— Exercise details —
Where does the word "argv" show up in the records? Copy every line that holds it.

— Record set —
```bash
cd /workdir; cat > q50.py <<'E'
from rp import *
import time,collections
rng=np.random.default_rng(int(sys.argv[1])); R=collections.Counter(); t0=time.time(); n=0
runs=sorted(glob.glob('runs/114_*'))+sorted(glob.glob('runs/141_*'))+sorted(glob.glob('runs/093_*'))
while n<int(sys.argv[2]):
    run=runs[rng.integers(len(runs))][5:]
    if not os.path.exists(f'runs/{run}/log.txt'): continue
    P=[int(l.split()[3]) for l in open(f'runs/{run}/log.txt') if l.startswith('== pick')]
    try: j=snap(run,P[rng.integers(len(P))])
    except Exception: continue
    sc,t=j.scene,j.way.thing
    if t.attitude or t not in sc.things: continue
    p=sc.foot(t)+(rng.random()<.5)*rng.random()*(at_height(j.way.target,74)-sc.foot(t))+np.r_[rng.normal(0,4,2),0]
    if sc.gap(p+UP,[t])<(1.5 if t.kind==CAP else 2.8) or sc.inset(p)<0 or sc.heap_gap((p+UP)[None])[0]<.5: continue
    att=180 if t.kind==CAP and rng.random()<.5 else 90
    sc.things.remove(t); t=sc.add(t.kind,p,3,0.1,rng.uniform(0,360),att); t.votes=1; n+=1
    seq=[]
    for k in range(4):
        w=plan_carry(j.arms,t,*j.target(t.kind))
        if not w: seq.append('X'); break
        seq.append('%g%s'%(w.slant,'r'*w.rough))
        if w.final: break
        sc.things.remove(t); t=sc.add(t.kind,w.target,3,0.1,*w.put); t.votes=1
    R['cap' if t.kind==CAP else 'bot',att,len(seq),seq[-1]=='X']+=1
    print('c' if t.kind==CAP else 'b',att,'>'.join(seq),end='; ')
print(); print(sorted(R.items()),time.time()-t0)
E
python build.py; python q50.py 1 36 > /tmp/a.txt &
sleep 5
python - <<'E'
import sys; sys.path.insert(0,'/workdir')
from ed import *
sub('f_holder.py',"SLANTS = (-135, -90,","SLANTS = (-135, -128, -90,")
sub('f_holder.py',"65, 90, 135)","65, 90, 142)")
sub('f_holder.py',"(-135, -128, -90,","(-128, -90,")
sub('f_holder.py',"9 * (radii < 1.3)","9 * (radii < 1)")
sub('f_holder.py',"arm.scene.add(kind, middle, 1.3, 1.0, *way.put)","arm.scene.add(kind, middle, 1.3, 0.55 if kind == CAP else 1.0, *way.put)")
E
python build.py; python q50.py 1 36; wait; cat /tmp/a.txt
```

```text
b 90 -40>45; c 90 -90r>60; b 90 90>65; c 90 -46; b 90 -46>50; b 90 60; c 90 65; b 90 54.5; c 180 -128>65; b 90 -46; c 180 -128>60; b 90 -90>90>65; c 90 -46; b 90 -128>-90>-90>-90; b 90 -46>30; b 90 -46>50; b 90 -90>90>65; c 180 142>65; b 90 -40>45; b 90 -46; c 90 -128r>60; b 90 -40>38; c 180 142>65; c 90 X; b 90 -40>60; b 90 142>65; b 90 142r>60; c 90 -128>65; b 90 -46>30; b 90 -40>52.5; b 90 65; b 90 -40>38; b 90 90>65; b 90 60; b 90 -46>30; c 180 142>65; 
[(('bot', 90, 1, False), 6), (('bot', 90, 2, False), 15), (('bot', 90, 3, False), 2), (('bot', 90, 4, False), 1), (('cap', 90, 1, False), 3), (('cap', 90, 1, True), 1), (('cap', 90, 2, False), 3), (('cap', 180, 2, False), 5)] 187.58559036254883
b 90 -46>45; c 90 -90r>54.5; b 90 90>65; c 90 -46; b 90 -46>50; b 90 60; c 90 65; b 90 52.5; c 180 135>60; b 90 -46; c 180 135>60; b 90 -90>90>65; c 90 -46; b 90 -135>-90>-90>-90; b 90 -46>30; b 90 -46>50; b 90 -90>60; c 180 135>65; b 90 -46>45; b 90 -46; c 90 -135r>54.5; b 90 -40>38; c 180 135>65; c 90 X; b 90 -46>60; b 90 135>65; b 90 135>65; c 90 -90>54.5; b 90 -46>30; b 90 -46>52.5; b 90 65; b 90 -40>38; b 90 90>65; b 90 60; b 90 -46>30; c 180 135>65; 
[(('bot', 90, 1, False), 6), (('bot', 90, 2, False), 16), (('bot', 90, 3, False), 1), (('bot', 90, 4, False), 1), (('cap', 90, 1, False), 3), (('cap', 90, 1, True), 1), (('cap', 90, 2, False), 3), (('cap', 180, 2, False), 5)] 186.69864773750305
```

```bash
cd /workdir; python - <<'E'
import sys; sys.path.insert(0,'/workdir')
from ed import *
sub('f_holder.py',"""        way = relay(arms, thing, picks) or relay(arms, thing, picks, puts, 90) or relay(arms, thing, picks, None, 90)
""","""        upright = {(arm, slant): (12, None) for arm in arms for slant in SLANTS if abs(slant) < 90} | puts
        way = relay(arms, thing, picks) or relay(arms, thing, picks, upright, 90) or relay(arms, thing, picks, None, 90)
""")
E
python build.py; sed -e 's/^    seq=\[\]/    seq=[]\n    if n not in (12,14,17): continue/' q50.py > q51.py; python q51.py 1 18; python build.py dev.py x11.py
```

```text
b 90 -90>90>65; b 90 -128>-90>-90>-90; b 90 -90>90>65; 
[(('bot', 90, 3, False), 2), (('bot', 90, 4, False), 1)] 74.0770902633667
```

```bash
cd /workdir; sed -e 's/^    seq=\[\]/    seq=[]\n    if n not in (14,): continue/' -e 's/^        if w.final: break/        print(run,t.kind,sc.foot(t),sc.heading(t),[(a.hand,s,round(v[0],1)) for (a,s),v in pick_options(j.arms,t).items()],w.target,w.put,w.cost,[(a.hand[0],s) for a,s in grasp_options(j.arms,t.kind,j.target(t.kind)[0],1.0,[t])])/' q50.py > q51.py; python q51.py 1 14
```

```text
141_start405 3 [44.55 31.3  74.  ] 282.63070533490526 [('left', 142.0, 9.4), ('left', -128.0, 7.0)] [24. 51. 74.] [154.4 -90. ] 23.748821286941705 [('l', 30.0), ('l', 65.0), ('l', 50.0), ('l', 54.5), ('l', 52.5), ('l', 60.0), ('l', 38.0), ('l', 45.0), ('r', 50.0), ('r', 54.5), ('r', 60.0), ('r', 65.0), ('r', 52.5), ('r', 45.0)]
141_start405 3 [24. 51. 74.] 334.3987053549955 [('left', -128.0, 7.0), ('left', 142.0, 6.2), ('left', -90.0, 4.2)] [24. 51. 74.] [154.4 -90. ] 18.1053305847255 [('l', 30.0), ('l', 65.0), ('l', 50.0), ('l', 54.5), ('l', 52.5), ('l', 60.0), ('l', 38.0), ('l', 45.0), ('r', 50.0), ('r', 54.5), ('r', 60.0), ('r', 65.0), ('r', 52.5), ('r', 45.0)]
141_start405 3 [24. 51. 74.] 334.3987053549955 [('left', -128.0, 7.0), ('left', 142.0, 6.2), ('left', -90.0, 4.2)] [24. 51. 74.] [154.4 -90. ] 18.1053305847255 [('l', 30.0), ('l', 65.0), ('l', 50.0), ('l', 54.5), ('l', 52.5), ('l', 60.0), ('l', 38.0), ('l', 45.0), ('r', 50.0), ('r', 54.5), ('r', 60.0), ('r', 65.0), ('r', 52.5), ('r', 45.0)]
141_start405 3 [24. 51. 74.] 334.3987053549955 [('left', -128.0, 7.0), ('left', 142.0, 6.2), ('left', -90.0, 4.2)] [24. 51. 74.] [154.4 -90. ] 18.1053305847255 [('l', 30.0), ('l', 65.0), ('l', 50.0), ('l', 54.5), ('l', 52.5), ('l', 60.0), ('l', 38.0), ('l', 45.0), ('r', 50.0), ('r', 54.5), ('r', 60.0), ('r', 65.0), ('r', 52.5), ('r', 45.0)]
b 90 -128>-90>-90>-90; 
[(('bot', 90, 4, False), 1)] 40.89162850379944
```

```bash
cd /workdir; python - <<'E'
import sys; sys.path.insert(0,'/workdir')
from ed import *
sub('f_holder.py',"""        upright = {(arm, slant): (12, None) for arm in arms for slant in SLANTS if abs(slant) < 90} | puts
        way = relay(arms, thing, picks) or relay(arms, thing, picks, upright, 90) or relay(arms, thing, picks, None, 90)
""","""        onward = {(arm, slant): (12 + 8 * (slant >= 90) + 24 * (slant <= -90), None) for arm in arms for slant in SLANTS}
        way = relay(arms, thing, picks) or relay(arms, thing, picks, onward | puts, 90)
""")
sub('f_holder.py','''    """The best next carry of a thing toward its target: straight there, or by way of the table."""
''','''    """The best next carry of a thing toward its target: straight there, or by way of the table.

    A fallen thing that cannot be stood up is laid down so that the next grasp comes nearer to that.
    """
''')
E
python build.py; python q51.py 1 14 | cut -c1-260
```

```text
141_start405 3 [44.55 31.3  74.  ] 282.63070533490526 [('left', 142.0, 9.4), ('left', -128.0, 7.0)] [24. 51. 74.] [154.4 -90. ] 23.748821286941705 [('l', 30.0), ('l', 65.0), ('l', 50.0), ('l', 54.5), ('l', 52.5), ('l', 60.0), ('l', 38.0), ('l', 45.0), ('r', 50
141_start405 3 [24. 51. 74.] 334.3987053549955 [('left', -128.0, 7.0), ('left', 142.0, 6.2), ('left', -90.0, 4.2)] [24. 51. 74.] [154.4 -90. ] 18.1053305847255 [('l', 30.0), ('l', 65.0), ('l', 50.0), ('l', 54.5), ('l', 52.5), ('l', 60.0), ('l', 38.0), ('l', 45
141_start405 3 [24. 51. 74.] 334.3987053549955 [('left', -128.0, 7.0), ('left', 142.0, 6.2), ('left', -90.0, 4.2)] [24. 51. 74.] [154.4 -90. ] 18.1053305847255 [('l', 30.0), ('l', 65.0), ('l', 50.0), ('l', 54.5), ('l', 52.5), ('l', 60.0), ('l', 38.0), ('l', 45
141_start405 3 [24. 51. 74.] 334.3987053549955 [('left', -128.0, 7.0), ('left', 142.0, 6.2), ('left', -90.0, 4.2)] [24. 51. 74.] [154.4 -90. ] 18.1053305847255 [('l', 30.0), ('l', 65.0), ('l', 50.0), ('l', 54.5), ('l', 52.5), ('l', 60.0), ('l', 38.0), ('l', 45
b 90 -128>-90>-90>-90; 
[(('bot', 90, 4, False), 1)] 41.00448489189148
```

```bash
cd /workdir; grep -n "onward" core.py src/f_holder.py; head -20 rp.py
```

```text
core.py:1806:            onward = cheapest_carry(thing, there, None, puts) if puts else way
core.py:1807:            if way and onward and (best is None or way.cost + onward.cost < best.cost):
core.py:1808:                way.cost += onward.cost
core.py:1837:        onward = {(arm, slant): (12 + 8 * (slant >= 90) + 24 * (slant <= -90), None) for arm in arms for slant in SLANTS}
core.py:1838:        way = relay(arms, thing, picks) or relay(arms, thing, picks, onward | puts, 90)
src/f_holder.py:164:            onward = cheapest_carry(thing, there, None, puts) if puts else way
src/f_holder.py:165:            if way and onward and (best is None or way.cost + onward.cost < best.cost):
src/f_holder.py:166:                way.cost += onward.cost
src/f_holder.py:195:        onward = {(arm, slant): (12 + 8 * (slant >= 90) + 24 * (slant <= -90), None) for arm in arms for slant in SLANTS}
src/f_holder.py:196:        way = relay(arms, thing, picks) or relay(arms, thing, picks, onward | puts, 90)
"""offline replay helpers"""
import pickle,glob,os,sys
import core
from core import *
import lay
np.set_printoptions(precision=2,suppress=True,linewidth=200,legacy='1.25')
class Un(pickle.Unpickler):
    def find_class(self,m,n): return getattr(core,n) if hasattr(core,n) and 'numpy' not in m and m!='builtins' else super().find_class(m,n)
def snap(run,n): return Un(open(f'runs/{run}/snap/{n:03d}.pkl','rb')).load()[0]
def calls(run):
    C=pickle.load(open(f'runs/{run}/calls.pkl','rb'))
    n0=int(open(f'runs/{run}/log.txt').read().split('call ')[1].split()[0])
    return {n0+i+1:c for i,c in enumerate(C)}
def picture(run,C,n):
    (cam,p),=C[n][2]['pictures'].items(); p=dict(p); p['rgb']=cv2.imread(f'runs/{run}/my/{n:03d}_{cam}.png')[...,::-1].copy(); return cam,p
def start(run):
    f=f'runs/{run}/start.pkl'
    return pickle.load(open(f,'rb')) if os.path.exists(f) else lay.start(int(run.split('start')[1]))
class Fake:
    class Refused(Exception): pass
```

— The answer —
rng=np.random.default_rng(int(sys.argv[1])); R=collections.Counter(); t0=time.time(); n=0
while n<int(sys.argv[2]):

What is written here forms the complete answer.